Long after her affair with former cavalry officer James Hewitt was over, Princess Diana kept his signet ring locked in a box that's now missing from her estate, a police officer testified Monday in the trial of her butler, Paul Burrell, according to the Associated Press.

Detective Sgt. Roger Milburn said in court that, at the request of Diana's sister, Lady Sarah McCorquodale, officers searched for the box at the home of Burrell, 44, but turned up nothing, the Guardian newspaper reports.

Burrell has pleaded not guilty to three charges relating to the theft of hundreds of items from Diana and other members of the Royal Family. The trial began a week ago Monday but was suspended briefly on Wednesday, when the original jury was dismissed. A new jury was picked and the trial resumed late in the week.

AP reports that the detail about Diana keeping a ring from her former lover was deemed so sensitive by police that Milburn had refrained from saying it aloud in the courtroom last Friday. He instead wrote the information on a piece of paper and then handed it to the judge.

The jurist later decided it could be disclosed. (Hewitt, deemed a national heel for talking about his affair with Diana, also published a book about his fling with her.)
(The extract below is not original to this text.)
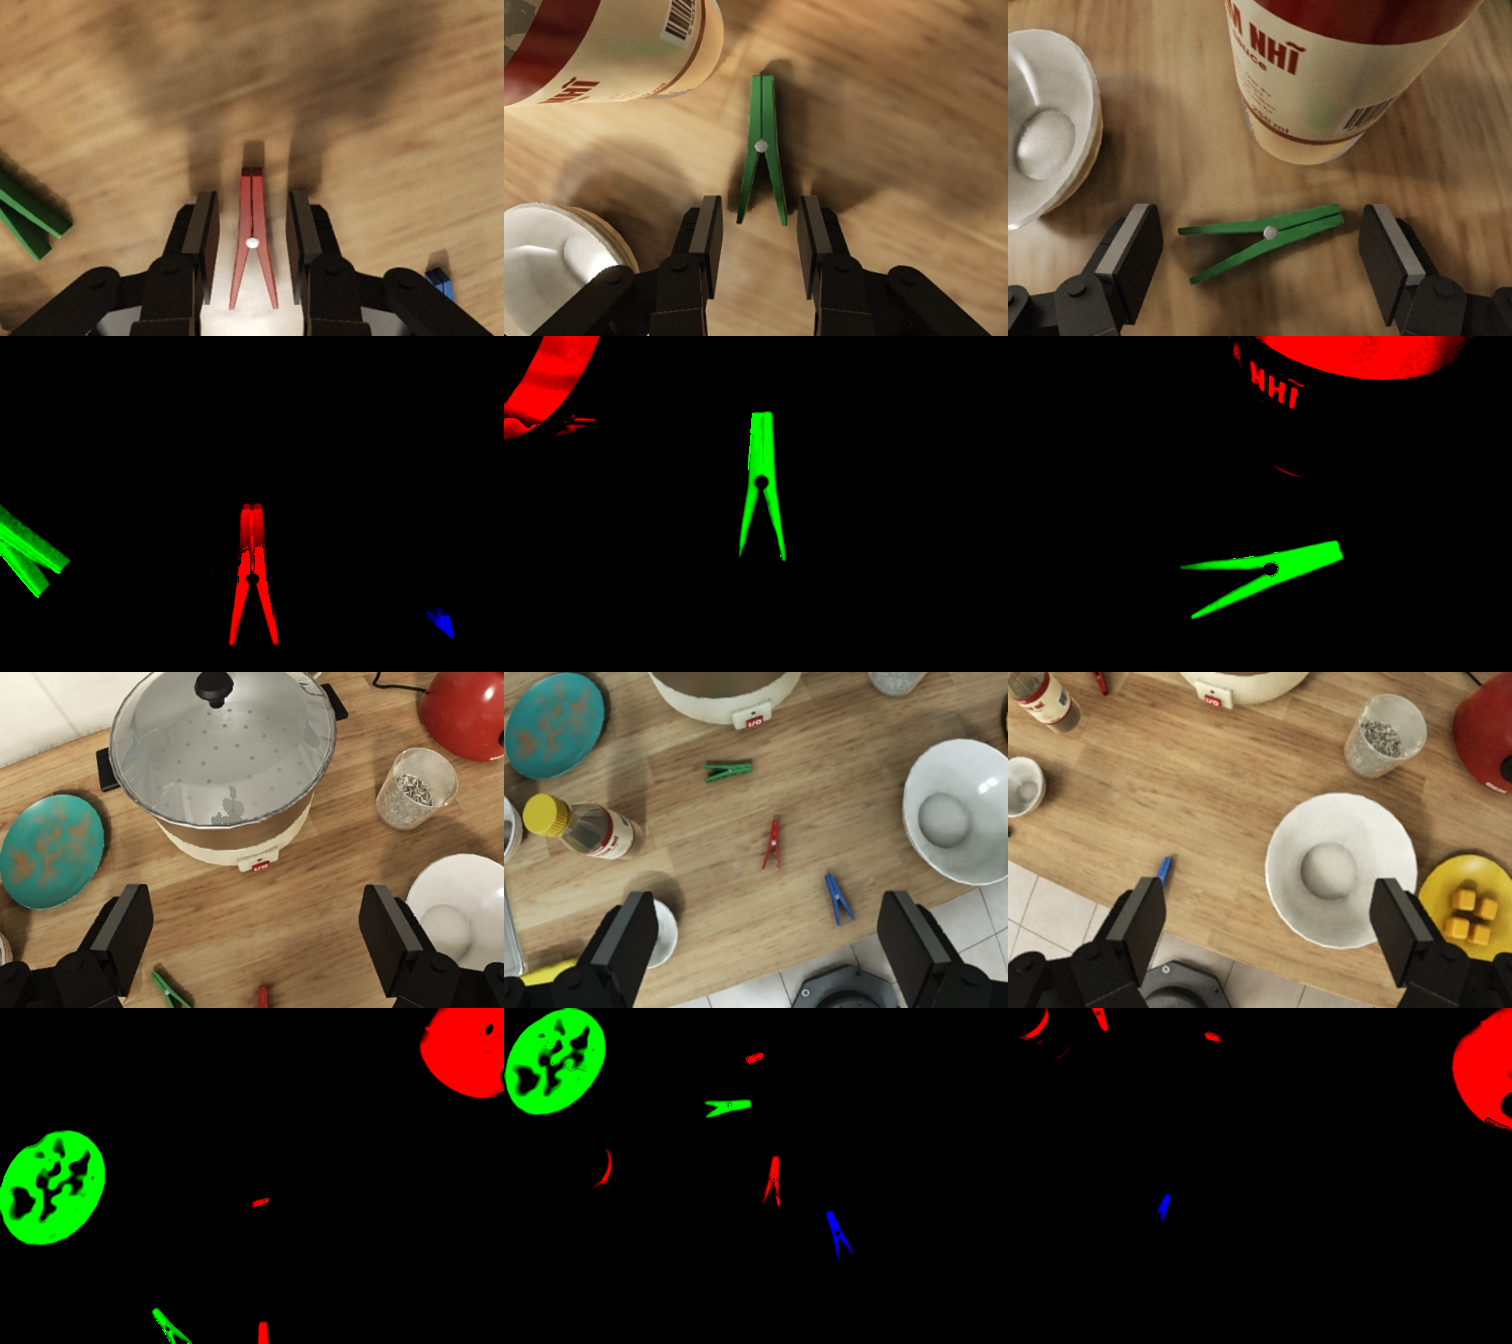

The ring from Hewitt was apparently found in a locked box kept in Diana's living room and unlocked after her death by Burrell and Lady Sarah once the key was found hidden in a tennis racket cover.

The box also contained letters to the princess from Prince Philip, audio tapes from an unidentified former employee and the resignation letter of her former private secretary, Patrick Jephson -- but the box reportedly has been missing ever since.